‘SARA’ di Pilkada DKI 2017, Merupakan Perjudian Dengan Taruhan Besar

Standard

pari

Semakin hari semakin ramai saja perbincangan tentang kasus yang menimpa Ahok yang diduga melakukan penistaan agama. Walaupun di media elektronik dan cetak tidak terlalu ramai jadi bahan diskusi yang mungkin disebabkan karena faktor lain seperti terpilihnya Donald Trump sebagai presiden USA atau karena memang sudah ada pesan khusus kepada awak media untuk ikut membantu pemerintah  agar suasana yang ada sedikit ‘cooling down’, tokh masalahnya juga sedang diproses oleh aparat hukum yang berwenang.

Kembali kepada persoalan Pilkada DKI 2017 mendatang, sejak terpilihnya Jokowi sebagaiRI-1 maka  penolakan Ahok sebagai orang yang m
enggantikan Jokowi sebagai DKI-1 mulai merebak mulai dari letupan-letupan kecil sampai dengan demo massa.

Sejak Ahok memegang tampuk pimpinan DKI-1, sepertinya tiada hari tanpa berita tentang sepak terjang Ahok mulai dari urusan sapu-sapu bersih di birokrat pemprov, debat dengan para pengusaha nakal yang kongkalingkong dengan PNS, ribut dengan anggota DPRD, debat dengan beberapa Menteri kabinet, lembaga negara, awak media elektronik bahkan kadang kepada rakyat yang ngeyel’pun tidak luput dari semprotan’nya baik konglomerat sampai yang melarat.

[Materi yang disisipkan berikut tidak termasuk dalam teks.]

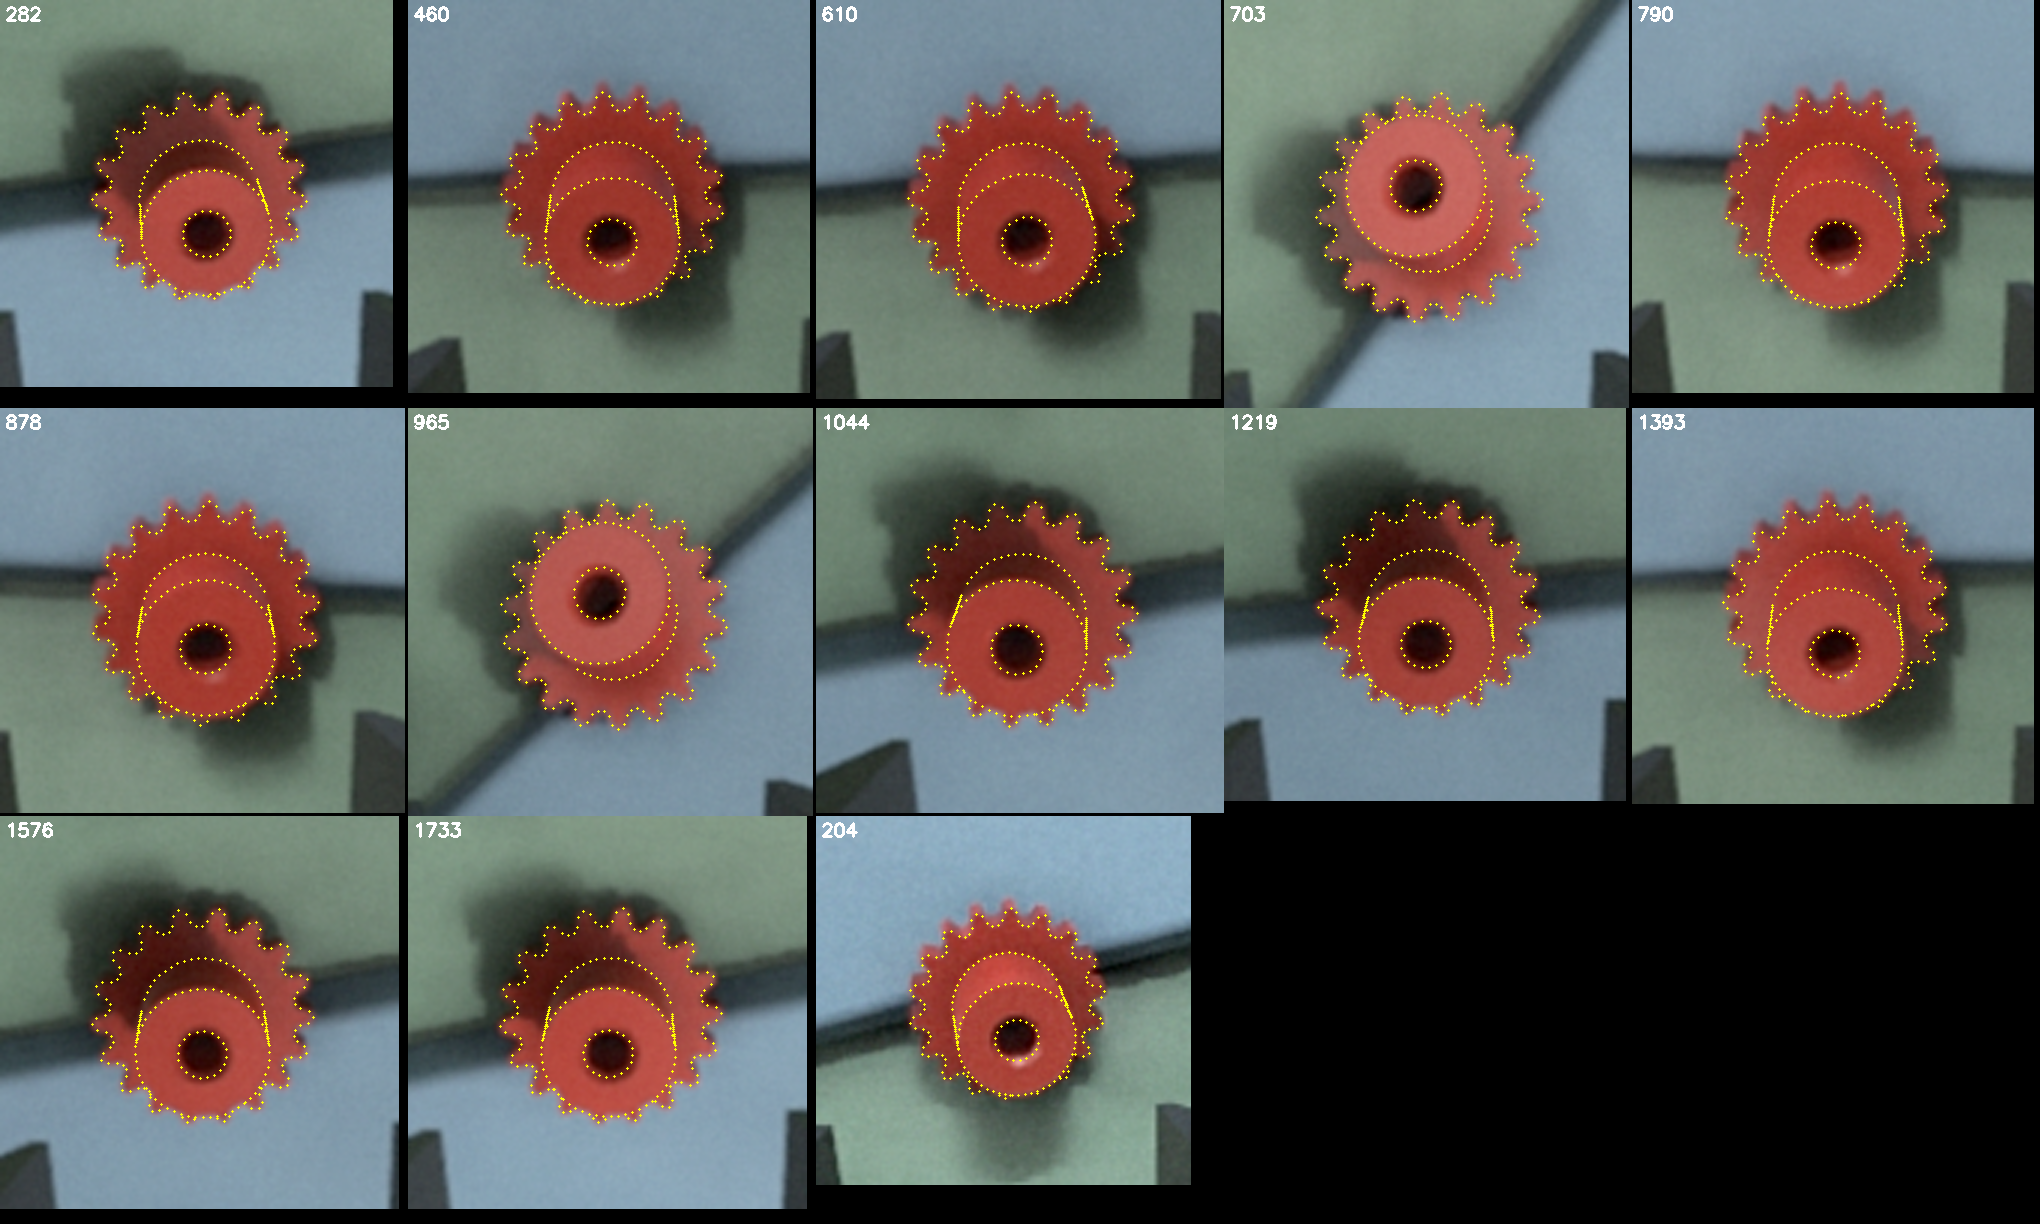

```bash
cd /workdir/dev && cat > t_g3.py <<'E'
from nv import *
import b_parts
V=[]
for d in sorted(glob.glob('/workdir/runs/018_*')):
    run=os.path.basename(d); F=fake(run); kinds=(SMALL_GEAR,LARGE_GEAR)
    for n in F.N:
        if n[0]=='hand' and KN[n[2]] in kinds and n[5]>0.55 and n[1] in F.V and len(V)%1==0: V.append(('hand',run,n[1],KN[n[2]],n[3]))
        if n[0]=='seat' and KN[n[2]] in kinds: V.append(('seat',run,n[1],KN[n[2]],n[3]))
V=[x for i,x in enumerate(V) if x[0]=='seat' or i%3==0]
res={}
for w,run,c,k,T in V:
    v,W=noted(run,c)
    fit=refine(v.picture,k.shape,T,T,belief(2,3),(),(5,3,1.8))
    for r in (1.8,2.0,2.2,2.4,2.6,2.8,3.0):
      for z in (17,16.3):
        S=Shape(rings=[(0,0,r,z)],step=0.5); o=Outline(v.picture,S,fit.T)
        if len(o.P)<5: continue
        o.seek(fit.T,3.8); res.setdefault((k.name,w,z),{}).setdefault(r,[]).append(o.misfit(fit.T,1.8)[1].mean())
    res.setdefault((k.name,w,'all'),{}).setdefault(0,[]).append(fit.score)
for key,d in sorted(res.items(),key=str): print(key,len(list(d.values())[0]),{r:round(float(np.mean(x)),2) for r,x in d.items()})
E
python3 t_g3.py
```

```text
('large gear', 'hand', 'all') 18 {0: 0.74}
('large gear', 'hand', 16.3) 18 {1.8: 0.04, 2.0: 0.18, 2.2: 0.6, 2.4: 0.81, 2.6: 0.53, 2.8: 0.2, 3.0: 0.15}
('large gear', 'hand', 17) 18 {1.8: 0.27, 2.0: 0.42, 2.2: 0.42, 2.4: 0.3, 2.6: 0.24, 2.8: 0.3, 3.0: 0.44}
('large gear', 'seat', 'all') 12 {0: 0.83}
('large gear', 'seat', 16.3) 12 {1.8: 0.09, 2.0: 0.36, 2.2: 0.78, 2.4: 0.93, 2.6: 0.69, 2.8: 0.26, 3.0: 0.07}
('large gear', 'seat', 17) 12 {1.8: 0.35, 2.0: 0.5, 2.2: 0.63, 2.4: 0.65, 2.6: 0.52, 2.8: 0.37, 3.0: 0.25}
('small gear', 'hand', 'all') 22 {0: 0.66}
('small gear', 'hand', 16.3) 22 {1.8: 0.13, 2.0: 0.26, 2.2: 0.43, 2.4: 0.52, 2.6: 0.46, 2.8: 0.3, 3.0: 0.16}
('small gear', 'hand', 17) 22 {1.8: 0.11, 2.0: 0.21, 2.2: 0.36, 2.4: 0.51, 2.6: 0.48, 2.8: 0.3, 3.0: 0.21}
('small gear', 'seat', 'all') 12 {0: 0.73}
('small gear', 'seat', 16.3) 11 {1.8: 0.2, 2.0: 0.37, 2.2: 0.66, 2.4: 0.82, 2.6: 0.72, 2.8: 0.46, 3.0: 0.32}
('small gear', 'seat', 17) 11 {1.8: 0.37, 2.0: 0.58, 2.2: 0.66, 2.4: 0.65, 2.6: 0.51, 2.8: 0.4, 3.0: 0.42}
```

Memangnya apa saja yang dipertaruhkan selama Ahok menjabat sebagai DKI-1

1. Gaya Bicara & Perilaku

Mengapa gaya & perilaku ini jadi salah satu taruhan. Sejak menjabat sebagai wagub’pun gaya dan perilaku yang diperlihatkan oleh Ahok sangat jauh berbeda dengan jokowi pada saat itu, bagaikan langit dan bumi. Ahok benar”  seperti tidak mengerti kesantunan budaya timur.

Sialnya justru yang ini malah laris manis jadi bahan pemberitaan, bahkan ditiap undangan acara talk show’pun orang lebih tertarik membahas isu ini ketimbang bahas program atau rencana kerja.

Awalnya, sebagian besar masyarakat baik DKI maupun Indonesia cukup shock dengan apa yang diperlihatkan oleh Ahok, orang kristen dan warga keturunan tionghoa pun ketar ketir dengan gaya cowboy tersebut akan menimbulkan efek negatif.

Tidak disangka pula bagi lawan politik, hal yang tadinya dianggap sebagai salah satu kekurangan yang dapat mengurangi nilai justru di mata publik mendapatkan nilai plus dan support penuh. Bahkan ada yang mengatakan marah’nya Ahok itu adalah marah’nya rakyat yang selama ini tidak tahu harus berbuat apa dan melampiaskan kepada siapa.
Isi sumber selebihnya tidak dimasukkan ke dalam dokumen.